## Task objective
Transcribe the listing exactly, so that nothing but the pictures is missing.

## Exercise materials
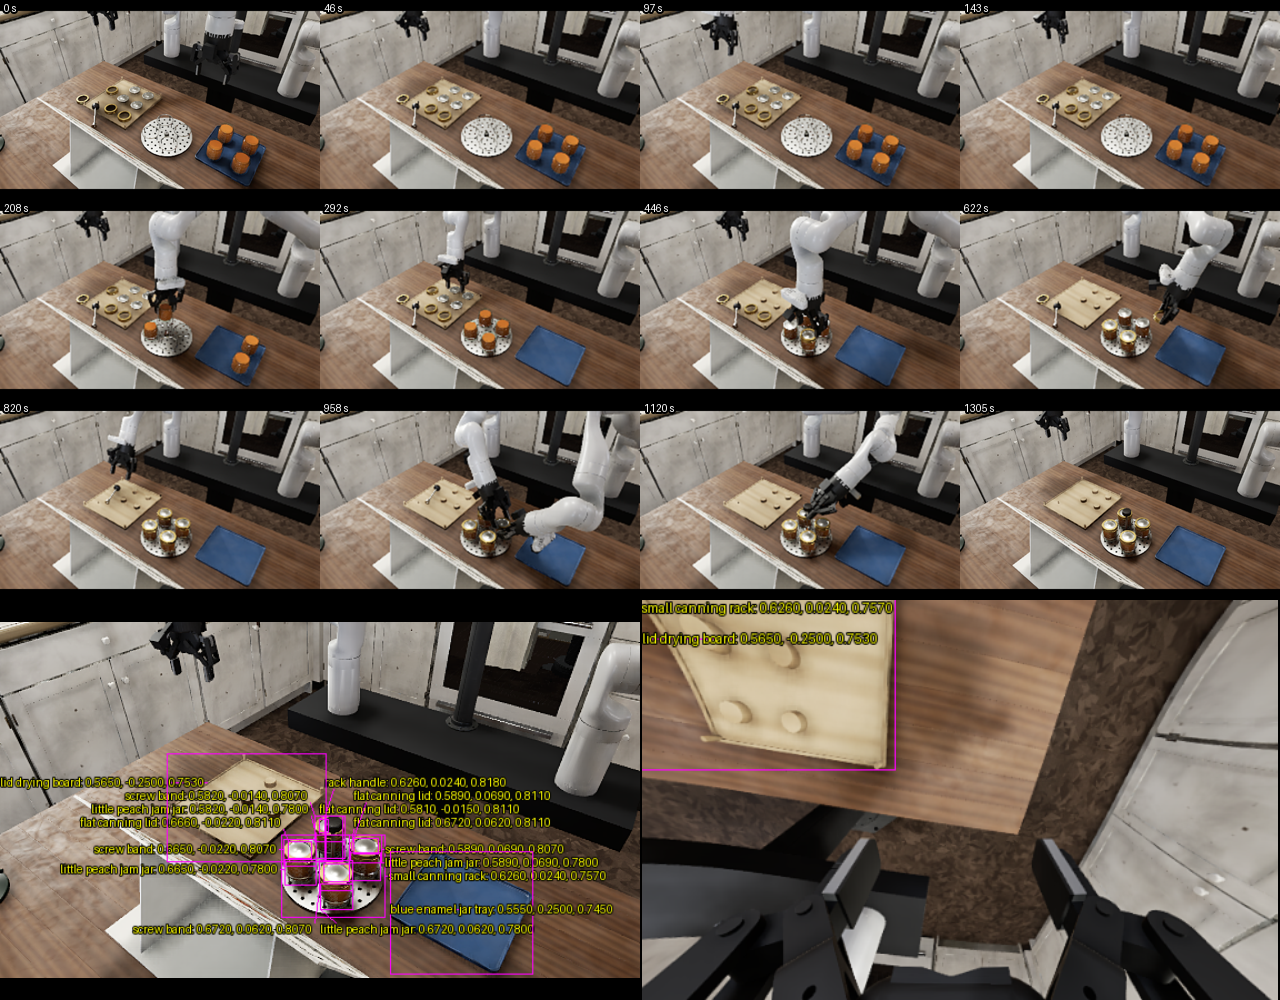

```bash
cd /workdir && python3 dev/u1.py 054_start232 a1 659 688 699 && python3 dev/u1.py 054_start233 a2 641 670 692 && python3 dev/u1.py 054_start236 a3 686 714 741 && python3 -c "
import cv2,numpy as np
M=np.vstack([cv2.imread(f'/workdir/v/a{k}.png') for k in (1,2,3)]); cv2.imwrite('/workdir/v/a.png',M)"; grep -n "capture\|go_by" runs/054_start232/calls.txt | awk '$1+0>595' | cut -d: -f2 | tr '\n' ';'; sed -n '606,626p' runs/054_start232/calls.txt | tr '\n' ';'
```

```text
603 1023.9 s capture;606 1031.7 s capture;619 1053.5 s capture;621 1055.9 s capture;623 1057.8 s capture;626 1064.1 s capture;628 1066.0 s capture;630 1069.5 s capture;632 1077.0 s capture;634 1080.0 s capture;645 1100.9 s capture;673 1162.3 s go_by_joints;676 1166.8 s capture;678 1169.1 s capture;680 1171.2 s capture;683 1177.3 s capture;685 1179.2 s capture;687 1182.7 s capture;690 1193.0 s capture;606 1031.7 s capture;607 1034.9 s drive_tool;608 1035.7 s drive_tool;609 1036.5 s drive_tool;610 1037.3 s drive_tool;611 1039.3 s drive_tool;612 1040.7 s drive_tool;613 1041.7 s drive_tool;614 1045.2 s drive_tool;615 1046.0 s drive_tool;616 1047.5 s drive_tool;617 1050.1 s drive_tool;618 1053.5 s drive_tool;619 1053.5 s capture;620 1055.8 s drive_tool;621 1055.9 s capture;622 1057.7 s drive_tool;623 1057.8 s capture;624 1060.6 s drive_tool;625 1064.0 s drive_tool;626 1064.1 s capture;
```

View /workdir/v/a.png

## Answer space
```bash
cd /workdir && python3 dev/u1.py 054_start232 a1 659 688 699 && python3 dev/u1.py 054_start233 a2 641 670 692 && python3 dev/u1.py 054_start236 a3 686 714 741 && python3 -c "
import cv2,numpy as np
M=np.vstack([cv2.imread(f'/workdir/v/a{k}.png') for k in (1,2,3)]); cv2.imwrite('/workdir/v/a.png',M)"; grep -n "capture\|go_by" runs/054_start232/calls.txt | awk '$1+0>595' | cut -d: -f2 | tr '\n' ';'; sed -n '606,626p' runs/054_start232/calls.txt | tr '\n' ';'
```

```text
603 1023.9 s capture;606 1031.7 s capture;619 1053.5 s capture;621 1055.9 s capture;623 1057.8 s capture;626 1064.1 s capture;628 1066.0 s capture;630 1069.5 s capture;632 1077.0 s capture;634 1080.0 s capture;645 1100.9 s capture;673 1162.3 s go_by_joints;676 1166.8 s capture;678 1169.1 s capture;680 1171.2 s capture;683 1177.3 s capture;685 1179.2 s capture;687 1182.7 s capture;690 1193.0 s capture;606 1031.7 s capture;607 1034.9 s drive_tool;608 1035.7 s drive_tool;609 1036.5 s drive_tool;610 1037.3 s drive_tool;611 1039.3 s drive_tool;612 1040.7 s drive_tool;613 1041.7 s drive_tool;614 1045.2 s drive_tool;615 1046.0 s drive_tool;616 1047.5 s drive_tool;617 1050.1 s drive_tool;618 1053.5 s drive_tool;619 1053.5 s capture;620 1055.8 s drive_tool;621 1055.9 s capture;622 1057.7 s drive_tool;623 1057.8 s capture;624 1060.6 s drive_tool;625 1064.0 s drive_tool;626 1064.1 s capture;
```

View /workdir/v/a.png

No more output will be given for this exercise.